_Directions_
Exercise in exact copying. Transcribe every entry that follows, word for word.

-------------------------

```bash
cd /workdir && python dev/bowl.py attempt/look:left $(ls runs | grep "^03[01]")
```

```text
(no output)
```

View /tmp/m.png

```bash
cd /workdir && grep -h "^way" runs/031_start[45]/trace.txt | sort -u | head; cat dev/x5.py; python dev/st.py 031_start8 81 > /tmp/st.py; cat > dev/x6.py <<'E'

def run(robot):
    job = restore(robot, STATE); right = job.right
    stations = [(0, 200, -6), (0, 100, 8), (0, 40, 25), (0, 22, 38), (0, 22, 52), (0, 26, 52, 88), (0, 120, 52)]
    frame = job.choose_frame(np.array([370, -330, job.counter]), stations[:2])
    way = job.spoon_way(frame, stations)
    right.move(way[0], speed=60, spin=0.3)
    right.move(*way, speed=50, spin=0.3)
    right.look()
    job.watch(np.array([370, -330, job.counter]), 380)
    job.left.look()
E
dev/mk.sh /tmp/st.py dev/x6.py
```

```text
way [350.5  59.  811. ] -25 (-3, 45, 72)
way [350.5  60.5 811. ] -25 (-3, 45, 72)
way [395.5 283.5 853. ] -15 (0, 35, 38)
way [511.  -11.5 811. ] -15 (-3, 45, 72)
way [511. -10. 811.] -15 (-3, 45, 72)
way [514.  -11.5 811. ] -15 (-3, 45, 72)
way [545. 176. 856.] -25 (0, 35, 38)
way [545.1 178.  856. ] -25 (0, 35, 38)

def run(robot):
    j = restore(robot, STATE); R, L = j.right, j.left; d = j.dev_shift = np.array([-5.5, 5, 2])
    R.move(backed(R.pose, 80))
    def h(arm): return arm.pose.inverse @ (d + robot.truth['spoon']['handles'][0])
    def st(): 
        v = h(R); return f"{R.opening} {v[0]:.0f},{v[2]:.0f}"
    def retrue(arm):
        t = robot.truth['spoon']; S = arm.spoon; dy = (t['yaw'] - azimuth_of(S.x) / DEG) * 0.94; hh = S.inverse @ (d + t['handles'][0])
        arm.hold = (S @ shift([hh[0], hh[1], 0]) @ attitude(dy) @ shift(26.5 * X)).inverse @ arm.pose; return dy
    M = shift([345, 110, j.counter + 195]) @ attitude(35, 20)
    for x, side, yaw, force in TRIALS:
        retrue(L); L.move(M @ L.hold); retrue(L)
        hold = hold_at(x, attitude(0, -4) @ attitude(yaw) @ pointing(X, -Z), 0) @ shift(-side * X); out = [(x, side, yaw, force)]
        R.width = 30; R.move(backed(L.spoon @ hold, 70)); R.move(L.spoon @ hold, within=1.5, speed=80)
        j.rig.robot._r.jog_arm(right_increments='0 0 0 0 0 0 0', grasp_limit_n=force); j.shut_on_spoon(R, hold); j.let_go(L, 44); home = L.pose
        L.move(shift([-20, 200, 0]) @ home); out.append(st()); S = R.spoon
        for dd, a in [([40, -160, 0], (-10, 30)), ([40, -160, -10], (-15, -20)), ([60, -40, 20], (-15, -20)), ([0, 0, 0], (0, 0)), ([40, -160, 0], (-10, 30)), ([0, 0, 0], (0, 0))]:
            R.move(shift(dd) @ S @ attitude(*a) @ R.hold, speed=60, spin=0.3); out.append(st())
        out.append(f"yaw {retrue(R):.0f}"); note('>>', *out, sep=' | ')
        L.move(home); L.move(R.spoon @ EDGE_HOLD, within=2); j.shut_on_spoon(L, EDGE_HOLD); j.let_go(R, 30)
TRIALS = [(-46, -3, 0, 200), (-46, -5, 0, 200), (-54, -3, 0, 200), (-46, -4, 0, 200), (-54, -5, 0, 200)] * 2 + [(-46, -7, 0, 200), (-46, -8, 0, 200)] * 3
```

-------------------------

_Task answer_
```bash
cd /workdir && python dev/bowl.py attempt/look:left $(ls runs | grep "^03[01]")
```

```text
(no output)
```

View /tmp/m.png

```bash
cd /workdir && grep -h "^way" runs/031_start[45]/trace.txt | sort -u | head; cat dev/x5.py; python dev/st.py 031_start8 81 > /tmp/st.py; cat > dev/x6.py <<'E'

def run(robot):
    job = restore(robot, STATE); right = job.right
    stations = [(0, 200, -6), (0, 100, 8), (0, 40, 25), (0, 22, 38), (0, 22, 52), (0, 26, 52, 88), (0, 120, 52)]
    frame = job.choose_frame(np.array([370, -330, job.counter]), stations[:2])
    way = job.spoon_way(frame, stations)
    right.move(way[0], speed=60, spin=0.3)
    right.move(*way, speed=50, spin=0.3)
    right.look()
    job.watch(np.array([370, -330, job.counter]), 380)
    job.left.look()
E
dev/mk.sh /tmp/st.py dev/x6.py
```

```text
way [350.5  59.  811. ] -25 (-3, 45, 72)
way [350.5  60.5 811. ] -25 (-3, 45, 72)
way [395.5 283.5 853. ] -15 (0, 35, 38)
way [511.  -11.5 811. ] -15 (-3, 45, 72)
way [511. -10. 811.] -15 (-3, 45, 72)
way [514.  -11.5 811. ] -15 (-3, 45, 72)
way [545. 176. 856.] -25 (0, 35, 38)
way [545.1 178.  856. ] -25 (0, 35, 38)

def run(robot):
    j = restore(robot, STATE); R, L = j.right, j.left; d = j.dev_shift = np.array([-5.5, 5, 2])
    R.move(backed(R.pose, 80))
    def h(arm): return arm.pose.inverse @ (d + robot.truth['spoon']['handles'][0])
    def st(): 
        v = h(R); return f"{R.opening} {v[0]:.0f},{v[2]:.0f}"
    def retrue(arm):
        t = robot.truth['spoon']; S = arm.spoon; dy = (t['yaw'] - azimuth_of(S.x) / DEG) * 0.94; hh = S.inverse @ (d + t['handles'][0])
        arm.hold = (S @ shift([hh[0], hh[1], 0]) @ attitude(dy) @ shift(26.5 * X)).inverse @ arm.pose; return dy
    M = shift([345, 110, j.counter + 195]) @ attitude(35, 20)
    for x, side, yaw, force in TRIALS:
        retrue(L); L.move(M @ L.hold); retrue(L)
        hold = hold_at(x, attitude(0, -4) @ attitude(yaw) @ pointing(X, -Z), 0) @ shift(-side * X); out = [(x, side, yaw, force)]
        R.width = 30; R.move(backed(L.spoon @ hold, 70)); R.move(L.spoon @ hold, within=1.5, speed=80)
        j.rig.robot._r.jog_arm(right_increments='0 0 0 0 0 0 0', grasp_limit_n=force); j.shut_on_spoon(R, hold); j.let_go(L, 44); home = L.pose
        L.move(shift([-20, 200, 0]) @ home); out.append(st()); S = R.spoon
        for dd, a in [([40, -160, 0], (-10, 30)), ([40, -160, -10], (-15, -20)), ([60, -40, 20], (-15, -20)), ([0, 0, 0], (0, 0)), ([40, -160, 0], (-10, 30)), ([0, 0, 0], (0, 0))]:
            R.move(shift(dd) @ S @ attitude(*a) @ R.hold, speed=60, spin=0.3); out.append(st())
        out.append(f"yaw {retrue(R):.0f}"); note('>>', *out, sep=' | ')
        L.move(home); L.move(R.spoon @ EDGE_HOLD, within=2); j.shut_on_spoon(L, EDGE_HOLD); j.let_go(R, 30)
TRIALS = [(-46, -3, 0, 200), (-46, -5, 0, 200), (-54, -3, 0, 200), (-46, -4, 0, 200), (-54, -5, 0, 200)] * 2 + [(-46, -7, 0, 200), (-46, -8, 0, 200)] * 3
```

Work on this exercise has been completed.